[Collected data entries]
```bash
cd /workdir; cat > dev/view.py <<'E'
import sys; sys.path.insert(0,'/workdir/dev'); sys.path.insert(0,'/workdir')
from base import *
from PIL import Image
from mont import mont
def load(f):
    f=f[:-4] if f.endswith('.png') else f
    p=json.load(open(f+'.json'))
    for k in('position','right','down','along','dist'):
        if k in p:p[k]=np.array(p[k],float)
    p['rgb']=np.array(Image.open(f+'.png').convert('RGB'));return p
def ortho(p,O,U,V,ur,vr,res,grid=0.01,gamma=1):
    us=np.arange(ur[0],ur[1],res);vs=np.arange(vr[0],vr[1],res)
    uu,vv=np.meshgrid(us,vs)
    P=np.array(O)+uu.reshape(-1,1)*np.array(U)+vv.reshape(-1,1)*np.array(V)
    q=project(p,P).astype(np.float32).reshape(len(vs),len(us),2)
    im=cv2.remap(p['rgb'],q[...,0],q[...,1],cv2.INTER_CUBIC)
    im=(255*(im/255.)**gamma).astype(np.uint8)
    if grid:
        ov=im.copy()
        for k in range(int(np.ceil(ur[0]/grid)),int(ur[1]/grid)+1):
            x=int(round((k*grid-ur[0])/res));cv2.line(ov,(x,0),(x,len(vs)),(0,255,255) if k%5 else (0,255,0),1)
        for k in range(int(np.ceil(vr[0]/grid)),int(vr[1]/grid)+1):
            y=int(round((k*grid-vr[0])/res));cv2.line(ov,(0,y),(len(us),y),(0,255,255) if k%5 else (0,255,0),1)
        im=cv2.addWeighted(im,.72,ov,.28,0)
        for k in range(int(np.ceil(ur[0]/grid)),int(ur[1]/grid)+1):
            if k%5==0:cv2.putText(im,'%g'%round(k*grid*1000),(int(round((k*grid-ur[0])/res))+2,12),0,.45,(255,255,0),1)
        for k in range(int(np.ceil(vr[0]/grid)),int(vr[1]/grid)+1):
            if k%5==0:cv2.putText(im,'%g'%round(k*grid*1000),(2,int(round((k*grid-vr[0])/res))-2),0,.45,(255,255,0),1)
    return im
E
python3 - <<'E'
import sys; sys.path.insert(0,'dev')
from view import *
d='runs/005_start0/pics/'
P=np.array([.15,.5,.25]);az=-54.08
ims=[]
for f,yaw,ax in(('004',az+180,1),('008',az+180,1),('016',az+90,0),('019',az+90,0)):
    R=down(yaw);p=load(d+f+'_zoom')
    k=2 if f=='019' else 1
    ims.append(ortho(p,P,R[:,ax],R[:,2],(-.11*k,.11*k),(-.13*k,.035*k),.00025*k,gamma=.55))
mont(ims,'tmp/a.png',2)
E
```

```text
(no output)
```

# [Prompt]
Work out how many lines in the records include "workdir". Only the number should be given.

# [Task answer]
2